Sufficient Use of Air Conditioners Crucial on Hot Summer Days

In recent years, the annual number of people who are transported by ambulance due to heat stroke has ranged from 40,000 to over 50,000, with more than 1,000 deaths. It needs to be recognized that heat stroke poses a more serious threat than natural disasters and has a higher death toll.

Hot, humid days with high temperatures are continuing throughout the Japanese archipelago.

Temperatures usually rise even higher after the rainy season ends. Vigilance is especially important at this time.

In central Tokyo, there have been extremely hot days with maximum temperatures of 35 C or higher, and “heat stroke alerts” have been issued in many areas. Many people must be feeling this unusual heat, which can be described as brutal.

Many may think of heat stroke as people collapsing while exercising or working outdoors under the blazing sun.
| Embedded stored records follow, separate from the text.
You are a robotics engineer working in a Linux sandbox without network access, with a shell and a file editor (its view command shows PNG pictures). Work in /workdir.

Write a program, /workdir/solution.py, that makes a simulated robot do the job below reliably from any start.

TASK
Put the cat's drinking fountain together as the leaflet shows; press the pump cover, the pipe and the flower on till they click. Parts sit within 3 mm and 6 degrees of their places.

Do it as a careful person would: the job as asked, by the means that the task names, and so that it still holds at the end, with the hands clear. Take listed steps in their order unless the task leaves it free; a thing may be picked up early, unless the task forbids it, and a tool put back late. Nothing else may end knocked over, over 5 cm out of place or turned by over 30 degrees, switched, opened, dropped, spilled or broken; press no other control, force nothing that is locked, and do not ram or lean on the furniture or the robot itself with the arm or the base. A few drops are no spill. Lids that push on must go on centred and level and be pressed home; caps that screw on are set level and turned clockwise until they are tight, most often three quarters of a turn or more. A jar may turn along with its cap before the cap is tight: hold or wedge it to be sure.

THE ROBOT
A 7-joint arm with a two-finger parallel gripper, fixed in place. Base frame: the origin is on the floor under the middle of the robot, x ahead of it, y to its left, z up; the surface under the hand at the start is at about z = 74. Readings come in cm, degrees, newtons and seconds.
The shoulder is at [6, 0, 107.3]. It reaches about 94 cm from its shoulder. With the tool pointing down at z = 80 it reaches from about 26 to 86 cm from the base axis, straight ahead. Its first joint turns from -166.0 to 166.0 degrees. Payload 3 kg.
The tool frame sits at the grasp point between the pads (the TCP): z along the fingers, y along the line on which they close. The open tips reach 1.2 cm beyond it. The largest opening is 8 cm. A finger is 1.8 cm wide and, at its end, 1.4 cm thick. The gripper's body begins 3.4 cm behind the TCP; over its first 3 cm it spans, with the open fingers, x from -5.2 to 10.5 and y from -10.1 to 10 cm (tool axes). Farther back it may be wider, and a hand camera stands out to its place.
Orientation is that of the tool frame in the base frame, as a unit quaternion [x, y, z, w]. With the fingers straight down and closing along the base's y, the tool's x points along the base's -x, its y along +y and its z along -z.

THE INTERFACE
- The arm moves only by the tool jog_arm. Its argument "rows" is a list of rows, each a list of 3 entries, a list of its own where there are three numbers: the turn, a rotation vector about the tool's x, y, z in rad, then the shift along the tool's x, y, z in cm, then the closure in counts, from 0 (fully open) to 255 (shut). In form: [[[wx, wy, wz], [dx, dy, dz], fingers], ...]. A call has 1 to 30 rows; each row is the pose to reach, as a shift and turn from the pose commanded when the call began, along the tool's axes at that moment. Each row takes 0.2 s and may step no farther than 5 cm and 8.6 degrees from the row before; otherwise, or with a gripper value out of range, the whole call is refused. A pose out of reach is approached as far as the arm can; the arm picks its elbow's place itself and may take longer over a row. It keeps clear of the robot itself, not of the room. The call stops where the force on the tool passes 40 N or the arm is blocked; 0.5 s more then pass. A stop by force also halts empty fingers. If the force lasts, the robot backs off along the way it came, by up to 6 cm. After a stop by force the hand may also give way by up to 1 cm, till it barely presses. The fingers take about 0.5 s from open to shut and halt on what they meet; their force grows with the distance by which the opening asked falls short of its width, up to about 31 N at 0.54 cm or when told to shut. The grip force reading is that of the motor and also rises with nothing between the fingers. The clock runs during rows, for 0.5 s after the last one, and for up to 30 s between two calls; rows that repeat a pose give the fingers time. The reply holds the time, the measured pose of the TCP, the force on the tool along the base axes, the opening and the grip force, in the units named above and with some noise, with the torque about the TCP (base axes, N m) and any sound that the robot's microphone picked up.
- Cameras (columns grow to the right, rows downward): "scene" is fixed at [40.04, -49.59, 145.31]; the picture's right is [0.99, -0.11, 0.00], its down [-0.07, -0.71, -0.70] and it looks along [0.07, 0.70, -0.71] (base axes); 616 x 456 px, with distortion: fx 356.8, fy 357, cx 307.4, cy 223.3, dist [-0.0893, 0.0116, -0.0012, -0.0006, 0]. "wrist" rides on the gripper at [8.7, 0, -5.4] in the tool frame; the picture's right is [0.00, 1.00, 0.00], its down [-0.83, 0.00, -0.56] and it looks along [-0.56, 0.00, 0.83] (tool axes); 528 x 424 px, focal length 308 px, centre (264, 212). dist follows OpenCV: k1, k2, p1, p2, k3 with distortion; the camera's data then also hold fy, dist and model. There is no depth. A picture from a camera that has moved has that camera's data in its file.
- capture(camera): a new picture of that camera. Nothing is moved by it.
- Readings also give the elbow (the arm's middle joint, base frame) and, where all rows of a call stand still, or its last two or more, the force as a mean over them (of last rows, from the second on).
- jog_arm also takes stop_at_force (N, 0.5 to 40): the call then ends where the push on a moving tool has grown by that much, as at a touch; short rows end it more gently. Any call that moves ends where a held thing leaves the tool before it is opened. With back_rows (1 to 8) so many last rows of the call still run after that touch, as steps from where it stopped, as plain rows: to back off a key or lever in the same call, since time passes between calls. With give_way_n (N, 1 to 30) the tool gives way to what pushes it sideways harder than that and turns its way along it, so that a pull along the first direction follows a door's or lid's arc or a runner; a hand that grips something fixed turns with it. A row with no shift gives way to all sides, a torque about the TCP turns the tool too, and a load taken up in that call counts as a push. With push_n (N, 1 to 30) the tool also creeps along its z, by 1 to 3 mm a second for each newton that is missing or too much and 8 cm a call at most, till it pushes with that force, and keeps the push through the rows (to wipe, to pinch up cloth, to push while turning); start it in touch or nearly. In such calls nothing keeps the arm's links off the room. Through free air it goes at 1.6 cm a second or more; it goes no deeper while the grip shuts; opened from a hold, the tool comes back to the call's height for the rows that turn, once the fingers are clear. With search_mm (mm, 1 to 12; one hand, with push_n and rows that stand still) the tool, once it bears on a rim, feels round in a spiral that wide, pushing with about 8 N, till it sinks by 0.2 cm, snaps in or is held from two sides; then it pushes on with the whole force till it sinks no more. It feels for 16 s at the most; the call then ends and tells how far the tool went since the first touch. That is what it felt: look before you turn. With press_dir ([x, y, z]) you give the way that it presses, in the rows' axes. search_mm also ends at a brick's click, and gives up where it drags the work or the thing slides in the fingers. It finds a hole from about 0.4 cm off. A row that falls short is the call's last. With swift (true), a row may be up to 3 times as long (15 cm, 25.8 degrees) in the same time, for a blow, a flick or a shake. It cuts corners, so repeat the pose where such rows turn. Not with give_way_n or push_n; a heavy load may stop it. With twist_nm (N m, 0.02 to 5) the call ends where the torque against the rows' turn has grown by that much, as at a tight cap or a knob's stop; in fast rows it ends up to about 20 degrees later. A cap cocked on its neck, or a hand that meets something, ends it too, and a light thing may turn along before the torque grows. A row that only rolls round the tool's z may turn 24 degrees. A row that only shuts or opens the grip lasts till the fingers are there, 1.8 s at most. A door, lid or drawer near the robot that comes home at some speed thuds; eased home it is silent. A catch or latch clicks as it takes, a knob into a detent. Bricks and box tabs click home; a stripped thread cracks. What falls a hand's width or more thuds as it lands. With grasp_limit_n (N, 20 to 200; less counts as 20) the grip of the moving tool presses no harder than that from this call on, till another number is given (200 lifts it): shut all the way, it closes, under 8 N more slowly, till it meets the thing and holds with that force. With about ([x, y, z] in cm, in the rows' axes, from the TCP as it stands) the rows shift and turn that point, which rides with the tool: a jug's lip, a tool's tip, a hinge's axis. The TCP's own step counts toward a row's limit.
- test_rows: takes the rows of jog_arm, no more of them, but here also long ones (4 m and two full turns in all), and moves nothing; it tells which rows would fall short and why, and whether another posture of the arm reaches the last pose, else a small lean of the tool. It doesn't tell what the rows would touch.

In reality, however, the majority of deaths from heat stroke occur among the elderly at home.

In a breakdown of heat stroke deaths by age in the 23 wards of Tokyo last summer, more than 80% were elderly people. In addition, 90% of those who died indoors were not using air-conditioning.

Due in part to the effects of global warming, summer heat is not comparable to that in the past. Careless decisions such as “I can get by with an electric fan” must be avoided, and air-conditioning should be used even during the night.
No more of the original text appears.